My ASD teen is actually quite outgoing and when he was about 15 he brought home a girlfriend. I used to be so stressed when she was here. I felt attacked, like a stranger was in my bedroom rather than just in the house. I used to have to go out because I couldn't handle it.
I've no advice because I seriously cannot cope in this situation.
BarrowInFurnessRailwayStation · 01/03/2022 09:02
I built up a framework that allowed them to socialise, but didn't require me to do much more than giving lifts in my car. His friends did used to come round the house and stay, but I didn't perceive them as a threat the way I do with adults.
AzPie · 03/03/2022 10:26
I'm thankful that DD is like both myself and DH and home is a sanctuary away from the outside world so over the years she rarely brought friends over and sleepovers were at the friends house 99% of the time. She does, however, have a boyfriend who stays over sometimes which I don't mind because they literally just spend the whole time in her room or they go out for the day so it's not so bad.

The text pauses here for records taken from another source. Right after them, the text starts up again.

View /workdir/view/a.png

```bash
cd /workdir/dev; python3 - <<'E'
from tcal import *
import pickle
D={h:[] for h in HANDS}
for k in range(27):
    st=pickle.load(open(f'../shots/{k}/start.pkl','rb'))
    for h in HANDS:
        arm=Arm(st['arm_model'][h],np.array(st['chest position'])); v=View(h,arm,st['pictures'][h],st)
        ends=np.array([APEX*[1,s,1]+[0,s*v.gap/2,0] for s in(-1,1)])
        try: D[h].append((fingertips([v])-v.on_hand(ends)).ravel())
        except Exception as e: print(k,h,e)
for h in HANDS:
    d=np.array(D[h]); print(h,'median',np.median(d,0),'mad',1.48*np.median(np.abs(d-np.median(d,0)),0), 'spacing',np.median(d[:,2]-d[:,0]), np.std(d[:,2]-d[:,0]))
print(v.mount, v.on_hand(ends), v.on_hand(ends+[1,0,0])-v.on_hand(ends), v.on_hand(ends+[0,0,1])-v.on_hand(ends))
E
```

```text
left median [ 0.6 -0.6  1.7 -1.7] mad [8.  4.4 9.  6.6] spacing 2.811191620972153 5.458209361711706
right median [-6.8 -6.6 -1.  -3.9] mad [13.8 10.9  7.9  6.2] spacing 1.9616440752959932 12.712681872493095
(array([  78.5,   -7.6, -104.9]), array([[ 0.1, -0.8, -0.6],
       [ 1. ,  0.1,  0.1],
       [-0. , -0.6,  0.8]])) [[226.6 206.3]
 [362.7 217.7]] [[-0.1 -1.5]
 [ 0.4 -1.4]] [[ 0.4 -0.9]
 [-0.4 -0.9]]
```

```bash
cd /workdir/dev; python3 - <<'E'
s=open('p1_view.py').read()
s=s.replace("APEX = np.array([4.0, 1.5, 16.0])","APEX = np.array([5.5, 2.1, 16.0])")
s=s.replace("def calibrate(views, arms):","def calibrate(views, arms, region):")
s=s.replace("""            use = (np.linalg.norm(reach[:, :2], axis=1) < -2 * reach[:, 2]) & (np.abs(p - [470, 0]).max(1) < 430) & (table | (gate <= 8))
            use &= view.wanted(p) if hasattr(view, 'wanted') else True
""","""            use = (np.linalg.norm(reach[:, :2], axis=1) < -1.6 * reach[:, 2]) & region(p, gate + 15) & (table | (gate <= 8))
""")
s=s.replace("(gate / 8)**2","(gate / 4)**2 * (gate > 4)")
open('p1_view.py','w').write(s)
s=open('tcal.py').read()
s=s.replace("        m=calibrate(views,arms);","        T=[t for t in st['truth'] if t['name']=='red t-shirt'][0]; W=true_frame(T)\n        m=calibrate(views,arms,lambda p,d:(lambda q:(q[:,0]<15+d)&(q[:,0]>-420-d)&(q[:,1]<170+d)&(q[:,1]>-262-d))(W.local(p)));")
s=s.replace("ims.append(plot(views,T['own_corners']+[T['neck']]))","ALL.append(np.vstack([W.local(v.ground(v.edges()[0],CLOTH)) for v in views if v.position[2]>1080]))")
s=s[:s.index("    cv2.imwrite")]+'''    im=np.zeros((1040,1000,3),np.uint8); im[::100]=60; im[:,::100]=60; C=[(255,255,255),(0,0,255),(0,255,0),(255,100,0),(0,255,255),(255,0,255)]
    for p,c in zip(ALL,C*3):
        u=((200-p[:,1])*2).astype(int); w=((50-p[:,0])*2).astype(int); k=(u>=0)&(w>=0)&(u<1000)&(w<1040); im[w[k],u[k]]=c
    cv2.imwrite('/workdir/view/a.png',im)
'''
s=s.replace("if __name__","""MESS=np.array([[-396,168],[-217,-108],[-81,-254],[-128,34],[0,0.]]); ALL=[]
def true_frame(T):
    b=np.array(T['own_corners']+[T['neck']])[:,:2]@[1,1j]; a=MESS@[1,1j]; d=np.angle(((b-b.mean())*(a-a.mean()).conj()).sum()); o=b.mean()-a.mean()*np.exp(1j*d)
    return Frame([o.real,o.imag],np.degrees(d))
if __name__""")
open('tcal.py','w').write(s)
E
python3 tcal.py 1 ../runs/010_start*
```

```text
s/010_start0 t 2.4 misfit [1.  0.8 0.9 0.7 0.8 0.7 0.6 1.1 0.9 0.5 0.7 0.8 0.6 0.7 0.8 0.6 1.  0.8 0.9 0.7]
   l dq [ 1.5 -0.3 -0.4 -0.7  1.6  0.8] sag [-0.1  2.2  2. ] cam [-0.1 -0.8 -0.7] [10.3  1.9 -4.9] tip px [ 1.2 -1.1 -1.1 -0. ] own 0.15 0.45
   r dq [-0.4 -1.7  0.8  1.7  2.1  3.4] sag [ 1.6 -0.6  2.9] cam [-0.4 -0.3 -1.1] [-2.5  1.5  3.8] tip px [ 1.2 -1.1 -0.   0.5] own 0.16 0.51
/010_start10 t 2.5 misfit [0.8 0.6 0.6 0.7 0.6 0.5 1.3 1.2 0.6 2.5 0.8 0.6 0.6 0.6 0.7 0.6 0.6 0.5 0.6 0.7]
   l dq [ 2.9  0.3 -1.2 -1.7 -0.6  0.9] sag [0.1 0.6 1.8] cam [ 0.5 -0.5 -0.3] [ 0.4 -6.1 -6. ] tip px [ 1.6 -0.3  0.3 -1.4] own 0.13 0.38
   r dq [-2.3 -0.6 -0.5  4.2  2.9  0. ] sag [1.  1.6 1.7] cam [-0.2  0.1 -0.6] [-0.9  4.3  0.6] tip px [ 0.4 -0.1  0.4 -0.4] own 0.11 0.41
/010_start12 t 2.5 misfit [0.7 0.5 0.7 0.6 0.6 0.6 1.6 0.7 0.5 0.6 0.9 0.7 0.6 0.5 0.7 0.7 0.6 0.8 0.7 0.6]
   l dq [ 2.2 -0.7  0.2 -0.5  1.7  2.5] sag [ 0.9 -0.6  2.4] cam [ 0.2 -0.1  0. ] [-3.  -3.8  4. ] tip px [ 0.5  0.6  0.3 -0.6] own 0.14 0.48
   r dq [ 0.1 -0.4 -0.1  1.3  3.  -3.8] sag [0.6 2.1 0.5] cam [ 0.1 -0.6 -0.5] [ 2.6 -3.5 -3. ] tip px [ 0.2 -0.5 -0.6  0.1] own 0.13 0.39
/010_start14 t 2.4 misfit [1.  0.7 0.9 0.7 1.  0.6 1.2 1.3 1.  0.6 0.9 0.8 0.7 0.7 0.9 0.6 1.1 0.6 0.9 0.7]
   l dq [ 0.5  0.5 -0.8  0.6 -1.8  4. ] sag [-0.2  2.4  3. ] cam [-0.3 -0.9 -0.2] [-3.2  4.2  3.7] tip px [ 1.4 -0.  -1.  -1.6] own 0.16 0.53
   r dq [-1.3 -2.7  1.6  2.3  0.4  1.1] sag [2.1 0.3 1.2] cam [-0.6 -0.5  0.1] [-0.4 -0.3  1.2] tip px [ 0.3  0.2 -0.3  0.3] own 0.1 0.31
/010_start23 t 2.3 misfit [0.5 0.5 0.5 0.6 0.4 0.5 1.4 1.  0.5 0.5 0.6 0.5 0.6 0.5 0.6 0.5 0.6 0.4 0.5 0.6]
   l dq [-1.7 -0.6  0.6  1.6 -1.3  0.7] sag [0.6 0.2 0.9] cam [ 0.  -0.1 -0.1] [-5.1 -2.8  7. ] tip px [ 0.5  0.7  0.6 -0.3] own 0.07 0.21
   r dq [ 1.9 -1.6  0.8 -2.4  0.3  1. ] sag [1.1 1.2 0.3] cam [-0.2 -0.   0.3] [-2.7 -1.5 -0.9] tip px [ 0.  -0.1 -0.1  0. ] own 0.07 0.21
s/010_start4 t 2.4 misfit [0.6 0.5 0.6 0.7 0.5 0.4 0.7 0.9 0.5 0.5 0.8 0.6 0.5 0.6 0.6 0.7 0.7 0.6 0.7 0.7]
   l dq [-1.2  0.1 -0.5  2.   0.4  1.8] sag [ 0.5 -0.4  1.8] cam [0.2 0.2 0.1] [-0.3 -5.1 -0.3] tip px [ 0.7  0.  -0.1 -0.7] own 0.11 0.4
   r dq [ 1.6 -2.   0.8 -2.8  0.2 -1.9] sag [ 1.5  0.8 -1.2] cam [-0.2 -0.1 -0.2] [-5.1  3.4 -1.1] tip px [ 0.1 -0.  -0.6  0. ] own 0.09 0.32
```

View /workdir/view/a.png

Something I do struggle with is her not being as logical as me so when something happens and my brain goes into automatic this is the logical way of looking at it/dealing with it I get quite frustrated that she has more of an emotional response and I don't deal well with emotions so DH steps in for that.
OP can you have some rules about having friends over? DD's boyfriend started coming over almost every day a few months ago and I said it was too much, he's only allowed to stay over 1 night every other weekend and visit no more than 2 times a week (she's free to go over to his whenever she wants). Maybe just explain that it's too overwhelming for you so can he agree to just have friends over on a certain day but he's welcome to go to his friends house whenever he wants.
PeacefulPrune · 16/03/2022 21:53
What time does your DS go to bed? Alone time is so important. Is there anything that your can change about your routine to enable you to get more alone time?
I never planned to work as much as I do but I find working less stressful than looking after my second DS. My first DS is a slow processor like me so we are compatible. My second is a live wire and I just can't keep up with him.